The Man and I sit at opposite sides of the table from one another and I smile big and broad at him. It’s the weekend and Sunday is prime real estate for flirting. This may be too much information for you, but in the spirit of transparency, Sunday afternoon lends itself to all shades of flirting and so I flirt over last night’s leftovers.
He makes eyes at me while the kids roll theirs and then asks the question he asks every Sunday: “How was the sermon?”
I skip over his questioning, pretending I can’t hear him, and I mention how the color of his shirt brings out the color in his eyes. “You’re one hunk of a man and I’m one lucky lady,” I say. “And those jeans, I mean, really? Can they accentuate your best asset any better?”
He chokes on his General Tso’s chicken and I laugh out loud. This is fun and he knows I’m messing with him.
“I’m not going to say what I thought of your sermon,” I say. “Every week I tell you what I think of your sermon and every week we talk it to death. I’m done.” I wink at him for good measure. “Today, I’m just your wife and I think you’re one amazing man.”
“But if no one tells me, how am I supposed to know how to improve? How am I supposed to get any better?” he asks. His face is flushed and I know I’ve rattled his cage.

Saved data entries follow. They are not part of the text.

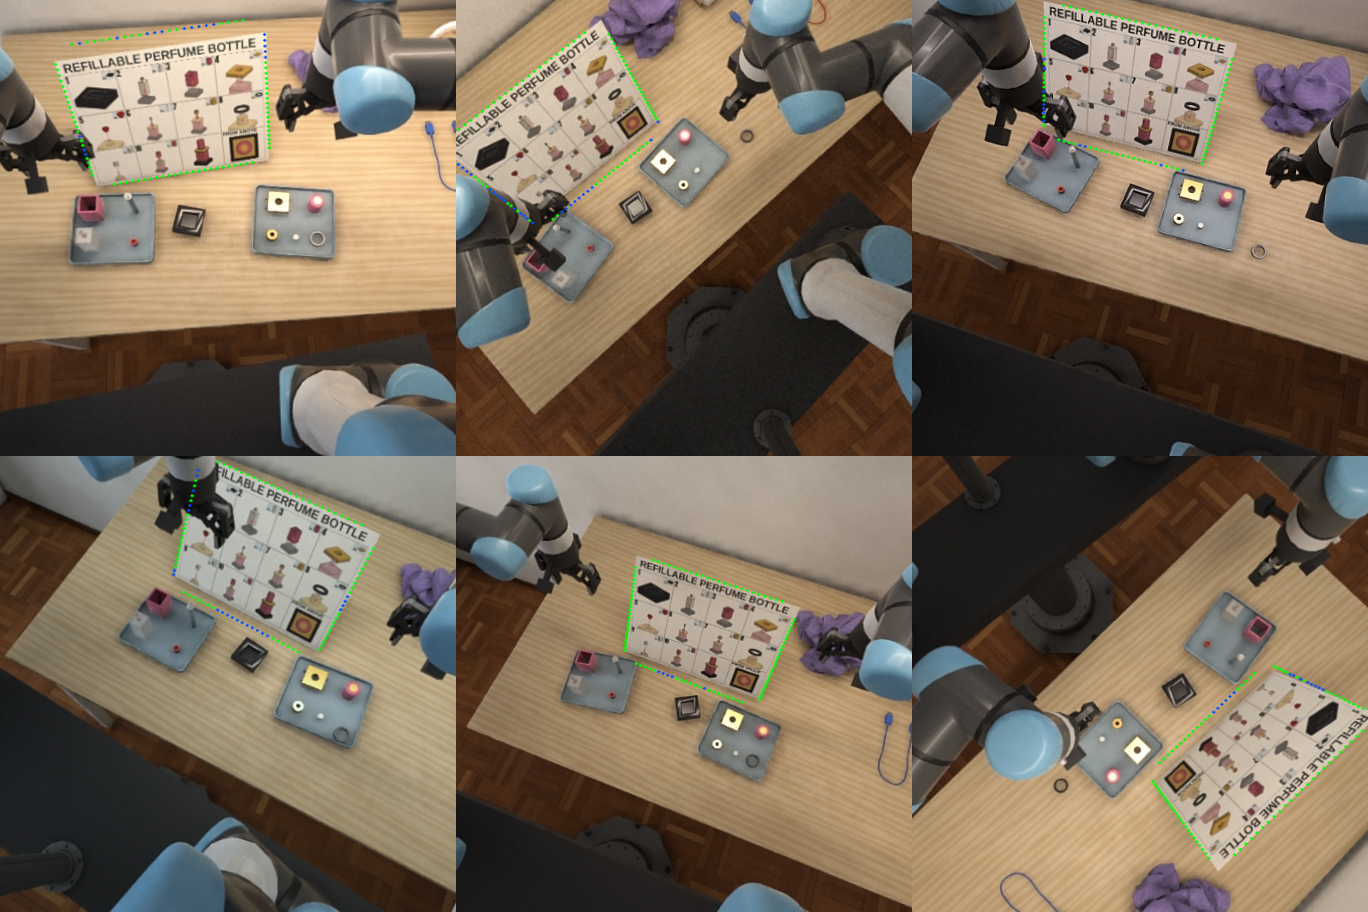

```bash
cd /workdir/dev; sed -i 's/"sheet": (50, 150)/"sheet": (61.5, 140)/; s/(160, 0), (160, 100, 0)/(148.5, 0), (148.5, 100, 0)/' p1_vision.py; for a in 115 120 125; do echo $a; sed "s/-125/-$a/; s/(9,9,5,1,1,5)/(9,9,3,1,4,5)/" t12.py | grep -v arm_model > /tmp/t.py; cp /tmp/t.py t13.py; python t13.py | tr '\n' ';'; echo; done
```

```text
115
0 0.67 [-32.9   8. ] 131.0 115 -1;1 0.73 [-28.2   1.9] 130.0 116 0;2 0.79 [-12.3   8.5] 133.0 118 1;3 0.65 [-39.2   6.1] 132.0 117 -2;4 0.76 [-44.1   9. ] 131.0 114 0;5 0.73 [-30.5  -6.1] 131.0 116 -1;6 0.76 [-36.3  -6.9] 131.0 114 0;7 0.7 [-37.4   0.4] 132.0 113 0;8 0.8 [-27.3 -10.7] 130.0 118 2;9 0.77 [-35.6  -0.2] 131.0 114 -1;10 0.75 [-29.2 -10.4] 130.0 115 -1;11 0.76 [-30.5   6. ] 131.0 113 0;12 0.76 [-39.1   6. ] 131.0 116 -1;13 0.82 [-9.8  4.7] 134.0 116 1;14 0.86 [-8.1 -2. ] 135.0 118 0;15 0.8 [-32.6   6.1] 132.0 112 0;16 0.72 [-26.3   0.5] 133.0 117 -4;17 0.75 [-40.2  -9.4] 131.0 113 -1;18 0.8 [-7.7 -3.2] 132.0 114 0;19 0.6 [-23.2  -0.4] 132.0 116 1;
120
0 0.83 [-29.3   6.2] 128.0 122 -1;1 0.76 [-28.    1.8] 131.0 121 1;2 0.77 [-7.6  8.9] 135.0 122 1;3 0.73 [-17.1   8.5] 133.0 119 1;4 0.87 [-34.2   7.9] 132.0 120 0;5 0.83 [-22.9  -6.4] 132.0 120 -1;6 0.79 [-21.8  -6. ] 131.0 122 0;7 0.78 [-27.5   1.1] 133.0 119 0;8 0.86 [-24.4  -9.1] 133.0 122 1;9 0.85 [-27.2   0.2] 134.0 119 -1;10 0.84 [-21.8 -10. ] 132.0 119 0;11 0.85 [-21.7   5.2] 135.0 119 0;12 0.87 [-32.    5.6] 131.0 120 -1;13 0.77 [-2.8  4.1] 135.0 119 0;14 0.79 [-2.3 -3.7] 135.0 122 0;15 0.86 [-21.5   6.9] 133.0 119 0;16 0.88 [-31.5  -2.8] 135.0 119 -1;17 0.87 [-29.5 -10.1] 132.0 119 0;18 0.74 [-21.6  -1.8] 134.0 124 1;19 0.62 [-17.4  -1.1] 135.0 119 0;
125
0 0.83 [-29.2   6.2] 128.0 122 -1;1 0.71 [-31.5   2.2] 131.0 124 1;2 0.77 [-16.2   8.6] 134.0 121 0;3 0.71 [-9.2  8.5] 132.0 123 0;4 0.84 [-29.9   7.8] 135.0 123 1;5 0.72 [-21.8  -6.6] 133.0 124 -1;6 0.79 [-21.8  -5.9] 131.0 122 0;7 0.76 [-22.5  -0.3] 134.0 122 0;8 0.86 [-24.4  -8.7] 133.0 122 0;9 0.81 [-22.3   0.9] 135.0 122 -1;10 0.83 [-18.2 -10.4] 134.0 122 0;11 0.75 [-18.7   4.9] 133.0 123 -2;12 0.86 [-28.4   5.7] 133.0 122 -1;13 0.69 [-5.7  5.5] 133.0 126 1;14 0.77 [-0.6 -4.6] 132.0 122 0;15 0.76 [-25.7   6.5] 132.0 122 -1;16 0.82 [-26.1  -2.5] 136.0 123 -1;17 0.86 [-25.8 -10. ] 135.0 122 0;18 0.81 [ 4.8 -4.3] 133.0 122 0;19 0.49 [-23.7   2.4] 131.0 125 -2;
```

I shrug my shoulders. ” I don’t know, but I’m done with being your critic. I want to be your wife,” I say. “I want to look at you with the same eyes that see you on a Saturday night. No more critiquing.”
He says nothing, but I know he’s heard me. We’re the only ones left at the table.
Actually, I’ve been more than good at it. I have been the tell-the-truth-and-let-the-Lord-love-you wife to this man since 1997. I mean I tell the truth, in love, and then some.
But today I quit.
I quit because I’m tired of the knock down-drag out conversations that come with the soft critiques. I quit because when I knit pick his sermon delivery I lose the man I crawl into bed with on Saturday night. I quit because my words weigh heavy and cut deep and count more than anyone’s words.
And I quit because at the end of the day, he is still my husband and I am still his wife and his delivery of a sermon on Sunday morning should have no bearing on our Sunday evening.
The entirety of my husband’s life is subject to critique and as his wife, I choose to love him as is, no critique necessary.